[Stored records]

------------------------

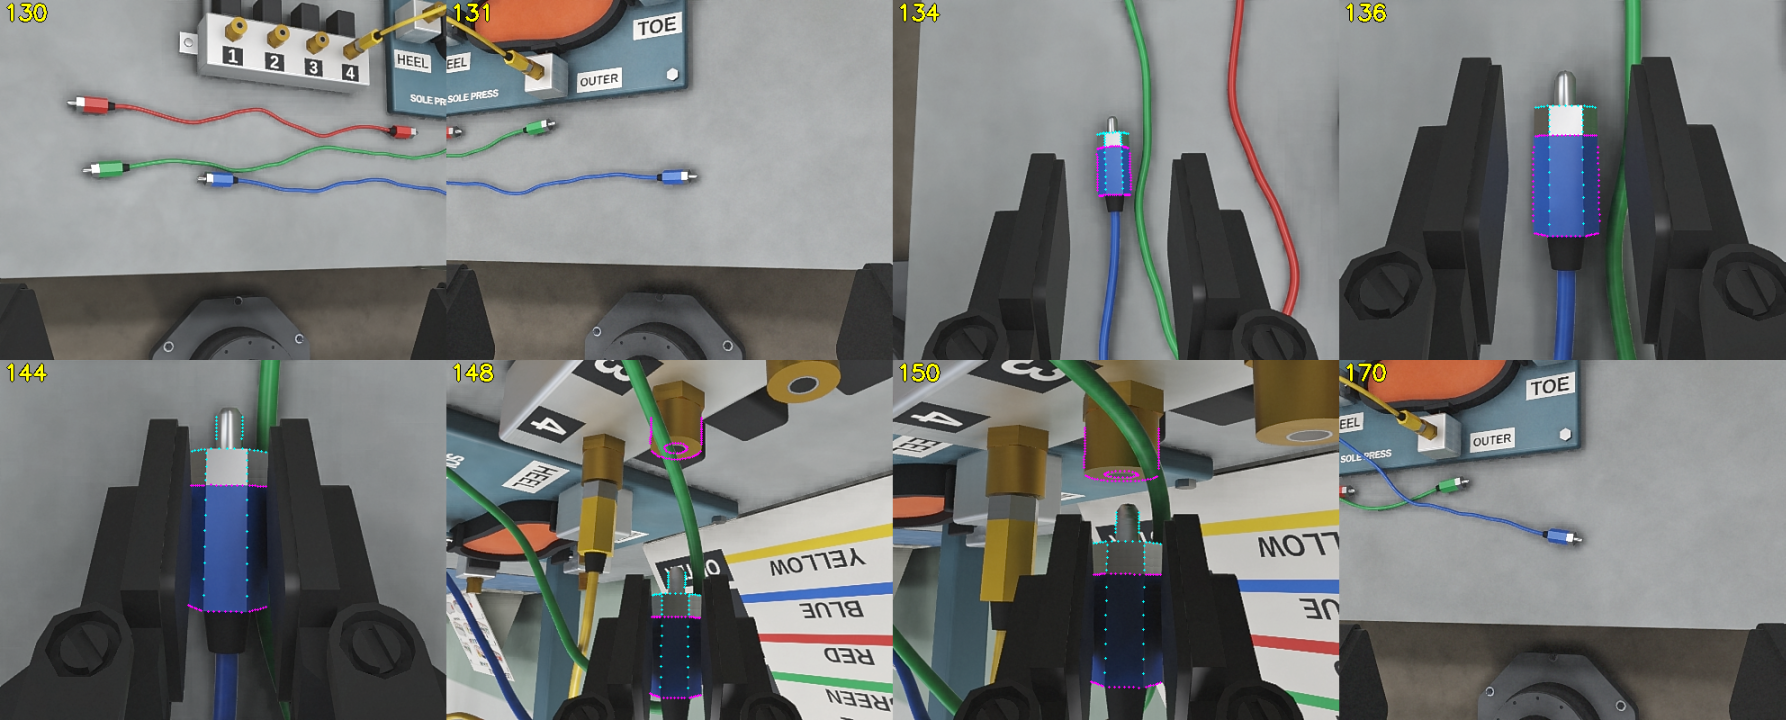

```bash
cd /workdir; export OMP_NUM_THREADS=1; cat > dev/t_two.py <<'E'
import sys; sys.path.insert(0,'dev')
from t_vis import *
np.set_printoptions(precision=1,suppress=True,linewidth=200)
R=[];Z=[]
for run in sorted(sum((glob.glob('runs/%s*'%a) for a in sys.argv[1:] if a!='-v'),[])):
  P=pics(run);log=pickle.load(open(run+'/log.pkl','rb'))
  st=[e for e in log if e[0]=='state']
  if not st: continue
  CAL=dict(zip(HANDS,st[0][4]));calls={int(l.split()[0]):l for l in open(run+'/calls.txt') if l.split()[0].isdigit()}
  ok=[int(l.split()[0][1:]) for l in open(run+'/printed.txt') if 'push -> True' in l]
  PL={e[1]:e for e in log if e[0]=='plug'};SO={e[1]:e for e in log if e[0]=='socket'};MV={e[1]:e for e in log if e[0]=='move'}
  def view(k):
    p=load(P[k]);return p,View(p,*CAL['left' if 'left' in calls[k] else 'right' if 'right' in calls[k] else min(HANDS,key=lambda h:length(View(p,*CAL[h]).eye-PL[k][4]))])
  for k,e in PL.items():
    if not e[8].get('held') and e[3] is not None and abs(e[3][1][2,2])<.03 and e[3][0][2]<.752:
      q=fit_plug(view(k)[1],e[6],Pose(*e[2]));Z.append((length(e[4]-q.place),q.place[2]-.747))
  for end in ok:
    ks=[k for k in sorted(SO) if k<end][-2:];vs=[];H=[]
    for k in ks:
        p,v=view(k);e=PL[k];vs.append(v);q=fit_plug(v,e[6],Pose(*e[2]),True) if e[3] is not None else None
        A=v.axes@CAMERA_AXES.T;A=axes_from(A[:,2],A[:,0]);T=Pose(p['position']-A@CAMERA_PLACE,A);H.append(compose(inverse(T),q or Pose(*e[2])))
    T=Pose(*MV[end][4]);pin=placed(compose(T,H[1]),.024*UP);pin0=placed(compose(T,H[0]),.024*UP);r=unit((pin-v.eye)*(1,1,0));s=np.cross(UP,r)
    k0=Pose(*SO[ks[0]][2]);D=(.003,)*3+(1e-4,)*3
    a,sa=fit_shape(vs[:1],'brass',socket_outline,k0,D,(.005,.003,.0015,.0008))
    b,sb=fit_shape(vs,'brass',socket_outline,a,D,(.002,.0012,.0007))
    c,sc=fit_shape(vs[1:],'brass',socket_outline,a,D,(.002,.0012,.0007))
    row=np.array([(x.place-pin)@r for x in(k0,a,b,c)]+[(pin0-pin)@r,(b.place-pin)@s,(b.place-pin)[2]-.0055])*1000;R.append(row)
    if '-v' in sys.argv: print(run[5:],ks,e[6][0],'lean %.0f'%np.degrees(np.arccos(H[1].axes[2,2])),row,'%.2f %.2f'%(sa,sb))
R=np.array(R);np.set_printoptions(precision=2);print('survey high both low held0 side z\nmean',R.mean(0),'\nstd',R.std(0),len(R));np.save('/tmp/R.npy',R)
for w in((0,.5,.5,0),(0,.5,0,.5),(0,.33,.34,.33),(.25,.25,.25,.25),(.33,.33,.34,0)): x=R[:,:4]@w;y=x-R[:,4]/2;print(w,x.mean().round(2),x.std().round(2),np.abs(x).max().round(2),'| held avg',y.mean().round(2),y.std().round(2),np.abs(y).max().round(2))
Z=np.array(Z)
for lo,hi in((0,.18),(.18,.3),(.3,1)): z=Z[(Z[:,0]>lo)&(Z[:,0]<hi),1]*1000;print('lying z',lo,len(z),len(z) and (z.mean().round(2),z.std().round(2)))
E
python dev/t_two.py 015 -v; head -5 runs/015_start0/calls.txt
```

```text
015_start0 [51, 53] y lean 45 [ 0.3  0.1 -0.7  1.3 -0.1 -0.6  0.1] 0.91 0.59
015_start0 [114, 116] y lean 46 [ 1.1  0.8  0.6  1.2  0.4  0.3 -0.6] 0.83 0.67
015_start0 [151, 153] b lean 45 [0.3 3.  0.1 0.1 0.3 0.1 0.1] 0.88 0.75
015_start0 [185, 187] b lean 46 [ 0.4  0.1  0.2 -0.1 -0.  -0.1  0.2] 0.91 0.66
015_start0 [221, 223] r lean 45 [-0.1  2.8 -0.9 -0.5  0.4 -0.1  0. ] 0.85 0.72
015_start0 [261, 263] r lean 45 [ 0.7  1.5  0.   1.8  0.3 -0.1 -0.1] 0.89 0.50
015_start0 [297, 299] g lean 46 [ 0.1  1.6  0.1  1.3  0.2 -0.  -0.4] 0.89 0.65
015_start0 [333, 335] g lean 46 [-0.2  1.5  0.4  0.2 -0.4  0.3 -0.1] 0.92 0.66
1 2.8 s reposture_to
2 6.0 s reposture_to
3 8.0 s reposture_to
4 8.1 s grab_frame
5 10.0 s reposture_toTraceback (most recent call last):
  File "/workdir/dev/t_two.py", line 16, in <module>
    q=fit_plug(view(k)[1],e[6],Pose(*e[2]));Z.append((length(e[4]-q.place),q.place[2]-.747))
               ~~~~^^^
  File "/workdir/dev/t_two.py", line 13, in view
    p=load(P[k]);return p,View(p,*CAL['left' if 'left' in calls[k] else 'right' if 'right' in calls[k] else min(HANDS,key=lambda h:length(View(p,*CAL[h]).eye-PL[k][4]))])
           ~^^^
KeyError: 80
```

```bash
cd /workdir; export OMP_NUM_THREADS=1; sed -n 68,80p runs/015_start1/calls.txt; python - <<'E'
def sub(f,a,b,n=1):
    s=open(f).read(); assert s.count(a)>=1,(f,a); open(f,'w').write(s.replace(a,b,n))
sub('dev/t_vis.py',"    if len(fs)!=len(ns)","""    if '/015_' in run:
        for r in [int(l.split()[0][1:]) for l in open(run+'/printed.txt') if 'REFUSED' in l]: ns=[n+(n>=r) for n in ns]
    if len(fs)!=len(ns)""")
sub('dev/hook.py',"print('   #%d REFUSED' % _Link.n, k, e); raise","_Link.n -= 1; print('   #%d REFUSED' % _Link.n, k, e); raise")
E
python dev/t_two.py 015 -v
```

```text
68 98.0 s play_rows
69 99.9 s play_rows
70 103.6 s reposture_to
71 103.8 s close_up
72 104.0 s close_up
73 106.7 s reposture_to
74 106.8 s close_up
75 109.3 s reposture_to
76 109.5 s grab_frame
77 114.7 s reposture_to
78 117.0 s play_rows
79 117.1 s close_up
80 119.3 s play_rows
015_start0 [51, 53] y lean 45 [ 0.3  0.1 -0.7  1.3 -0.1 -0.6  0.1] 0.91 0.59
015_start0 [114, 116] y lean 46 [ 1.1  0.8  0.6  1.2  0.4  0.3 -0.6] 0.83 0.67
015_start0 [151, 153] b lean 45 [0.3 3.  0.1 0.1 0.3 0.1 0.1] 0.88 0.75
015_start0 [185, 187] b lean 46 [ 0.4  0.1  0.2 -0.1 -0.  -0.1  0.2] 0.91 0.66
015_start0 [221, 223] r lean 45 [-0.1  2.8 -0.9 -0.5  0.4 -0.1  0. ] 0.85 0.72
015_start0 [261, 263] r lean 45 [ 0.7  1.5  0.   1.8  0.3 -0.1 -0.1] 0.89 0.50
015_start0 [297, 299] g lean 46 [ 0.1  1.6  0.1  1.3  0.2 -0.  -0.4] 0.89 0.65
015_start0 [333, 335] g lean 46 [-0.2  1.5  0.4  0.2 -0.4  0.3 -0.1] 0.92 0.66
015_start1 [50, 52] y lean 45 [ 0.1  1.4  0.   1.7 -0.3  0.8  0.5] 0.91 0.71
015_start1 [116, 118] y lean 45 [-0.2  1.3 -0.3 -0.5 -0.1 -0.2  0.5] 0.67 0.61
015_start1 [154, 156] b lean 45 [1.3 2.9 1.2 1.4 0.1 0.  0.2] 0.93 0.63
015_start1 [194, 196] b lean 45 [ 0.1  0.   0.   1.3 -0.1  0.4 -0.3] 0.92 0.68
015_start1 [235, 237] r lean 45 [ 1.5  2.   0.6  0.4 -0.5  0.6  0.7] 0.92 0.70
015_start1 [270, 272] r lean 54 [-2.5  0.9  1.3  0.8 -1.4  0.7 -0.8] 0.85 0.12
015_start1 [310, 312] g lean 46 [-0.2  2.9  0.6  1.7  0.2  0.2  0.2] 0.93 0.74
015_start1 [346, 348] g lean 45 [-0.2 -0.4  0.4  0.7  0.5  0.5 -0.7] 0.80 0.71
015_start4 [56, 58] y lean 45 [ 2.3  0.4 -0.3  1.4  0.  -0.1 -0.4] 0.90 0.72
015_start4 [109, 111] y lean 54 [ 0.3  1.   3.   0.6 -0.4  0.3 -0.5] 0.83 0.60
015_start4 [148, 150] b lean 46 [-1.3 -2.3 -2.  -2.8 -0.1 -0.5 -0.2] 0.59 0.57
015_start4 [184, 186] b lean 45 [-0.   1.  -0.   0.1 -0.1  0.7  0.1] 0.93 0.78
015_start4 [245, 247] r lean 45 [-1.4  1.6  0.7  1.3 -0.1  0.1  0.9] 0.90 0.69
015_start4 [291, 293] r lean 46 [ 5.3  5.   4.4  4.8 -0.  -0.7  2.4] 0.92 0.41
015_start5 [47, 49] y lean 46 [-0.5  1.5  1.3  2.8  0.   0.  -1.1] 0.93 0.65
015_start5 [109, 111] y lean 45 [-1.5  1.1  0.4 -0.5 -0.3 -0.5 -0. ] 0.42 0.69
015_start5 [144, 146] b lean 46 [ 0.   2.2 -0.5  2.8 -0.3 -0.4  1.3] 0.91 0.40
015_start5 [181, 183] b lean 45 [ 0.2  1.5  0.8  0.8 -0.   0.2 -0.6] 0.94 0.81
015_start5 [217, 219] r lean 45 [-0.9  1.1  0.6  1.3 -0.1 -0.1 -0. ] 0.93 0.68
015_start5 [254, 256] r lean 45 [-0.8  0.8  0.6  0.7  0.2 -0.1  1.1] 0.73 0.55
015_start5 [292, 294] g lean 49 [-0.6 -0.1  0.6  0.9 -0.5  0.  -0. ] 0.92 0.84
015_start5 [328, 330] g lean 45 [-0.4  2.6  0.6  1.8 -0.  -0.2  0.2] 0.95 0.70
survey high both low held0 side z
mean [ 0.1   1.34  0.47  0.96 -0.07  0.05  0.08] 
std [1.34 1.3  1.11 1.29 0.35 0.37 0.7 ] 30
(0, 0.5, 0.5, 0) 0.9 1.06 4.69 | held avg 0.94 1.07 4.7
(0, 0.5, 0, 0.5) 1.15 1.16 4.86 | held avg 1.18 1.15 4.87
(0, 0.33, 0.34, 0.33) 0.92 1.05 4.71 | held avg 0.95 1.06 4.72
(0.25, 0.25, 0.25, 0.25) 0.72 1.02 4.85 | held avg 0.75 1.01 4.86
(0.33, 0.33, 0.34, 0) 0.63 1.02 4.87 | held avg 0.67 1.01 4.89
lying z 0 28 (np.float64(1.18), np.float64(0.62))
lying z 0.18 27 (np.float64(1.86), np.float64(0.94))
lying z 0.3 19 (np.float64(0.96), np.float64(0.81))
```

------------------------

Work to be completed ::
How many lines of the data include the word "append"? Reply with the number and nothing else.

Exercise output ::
5